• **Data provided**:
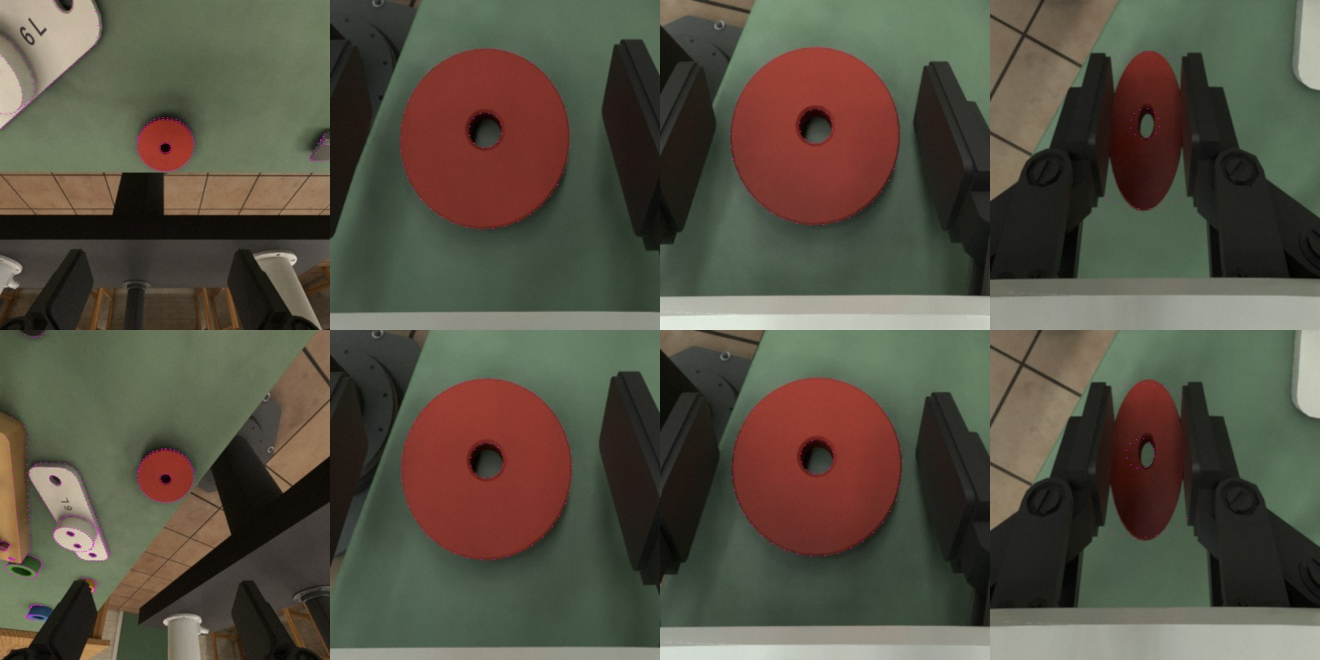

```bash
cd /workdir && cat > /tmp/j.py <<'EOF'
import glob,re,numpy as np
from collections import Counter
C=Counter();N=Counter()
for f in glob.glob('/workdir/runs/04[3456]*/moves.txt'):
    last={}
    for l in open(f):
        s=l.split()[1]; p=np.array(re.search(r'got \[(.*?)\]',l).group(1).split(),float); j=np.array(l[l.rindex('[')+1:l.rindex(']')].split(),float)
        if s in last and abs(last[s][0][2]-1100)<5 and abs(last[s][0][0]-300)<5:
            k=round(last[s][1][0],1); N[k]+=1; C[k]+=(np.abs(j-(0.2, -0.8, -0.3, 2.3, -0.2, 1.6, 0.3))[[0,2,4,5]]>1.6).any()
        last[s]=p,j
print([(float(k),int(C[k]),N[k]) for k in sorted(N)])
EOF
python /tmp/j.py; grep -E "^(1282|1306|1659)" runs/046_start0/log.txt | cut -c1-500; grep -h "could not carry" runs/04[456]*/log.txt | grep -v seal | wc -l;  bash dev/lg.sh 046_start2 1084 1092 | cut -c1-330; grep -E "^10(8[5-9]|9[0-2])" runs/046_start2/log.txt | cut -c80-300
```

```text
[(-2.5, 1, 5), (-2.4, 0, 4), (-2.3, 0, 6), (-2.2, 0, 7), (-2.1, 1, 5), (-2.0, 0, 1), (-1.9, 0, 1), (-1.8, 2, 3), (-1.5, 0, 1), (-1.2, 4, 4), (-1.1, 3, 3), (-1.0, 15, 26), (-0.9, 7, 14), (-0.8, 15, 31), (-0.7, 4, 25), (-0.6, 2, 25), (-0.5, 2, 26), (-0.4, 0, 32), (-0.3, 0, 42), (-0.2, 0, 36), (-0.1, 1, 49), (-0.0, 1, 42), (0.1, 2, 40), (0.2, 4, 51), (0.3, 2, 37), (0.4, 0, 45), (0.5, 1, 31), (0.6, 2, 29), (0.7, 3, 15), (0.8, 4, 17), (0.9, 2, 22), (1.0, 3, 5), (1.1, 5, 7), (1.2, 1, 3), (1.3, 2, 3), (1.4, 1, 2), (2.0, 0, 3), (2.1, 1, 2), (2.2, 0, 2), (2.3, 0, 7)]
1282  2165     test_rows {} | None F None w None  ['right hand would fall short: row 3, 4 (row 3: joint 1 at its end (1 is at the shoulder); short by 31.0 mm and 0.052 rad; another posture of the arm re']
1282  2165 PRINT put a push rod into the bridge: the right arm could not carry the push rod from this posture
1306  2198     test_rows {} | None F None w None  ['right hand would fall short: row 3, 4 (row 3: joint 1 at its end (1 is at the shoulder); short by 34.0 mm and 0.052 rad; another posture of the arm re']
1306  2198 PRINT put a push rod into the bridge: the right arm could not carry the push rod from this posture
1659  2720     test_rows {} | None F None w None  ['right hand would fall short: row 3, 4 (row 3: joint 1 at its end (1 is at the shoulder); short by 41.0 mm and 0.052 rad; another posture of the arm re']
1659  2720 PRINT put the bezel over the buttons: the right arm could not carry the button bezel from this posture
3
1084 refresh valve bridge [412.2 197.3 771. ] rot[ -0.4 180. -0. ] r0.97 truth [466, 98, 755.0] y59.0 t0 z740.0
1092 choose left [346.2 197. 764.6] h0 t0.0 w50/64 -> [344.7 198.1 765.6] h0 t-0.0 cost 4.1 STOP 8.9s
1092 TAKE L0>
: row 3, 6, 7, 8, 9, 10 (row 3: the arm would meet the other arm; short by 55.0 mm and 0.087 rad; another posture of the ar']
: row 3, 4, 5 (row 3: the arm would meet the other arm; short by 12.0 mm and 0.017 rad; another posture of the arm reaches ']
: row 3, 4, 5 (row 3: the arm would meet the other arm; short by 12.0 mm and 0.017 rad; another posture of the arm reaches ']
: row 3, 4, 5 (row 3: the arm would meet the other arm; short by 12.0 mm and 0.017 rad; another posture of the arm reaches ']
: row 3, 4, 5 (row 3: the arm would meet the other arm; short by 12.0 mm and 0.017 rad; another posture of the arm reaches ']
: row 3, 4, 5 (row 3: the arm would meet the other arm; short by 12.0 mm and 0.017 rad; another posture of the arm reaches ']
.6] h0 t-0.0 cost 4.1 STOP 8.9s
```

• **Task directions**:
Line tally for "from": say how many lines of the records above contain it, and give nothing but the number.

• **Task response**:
4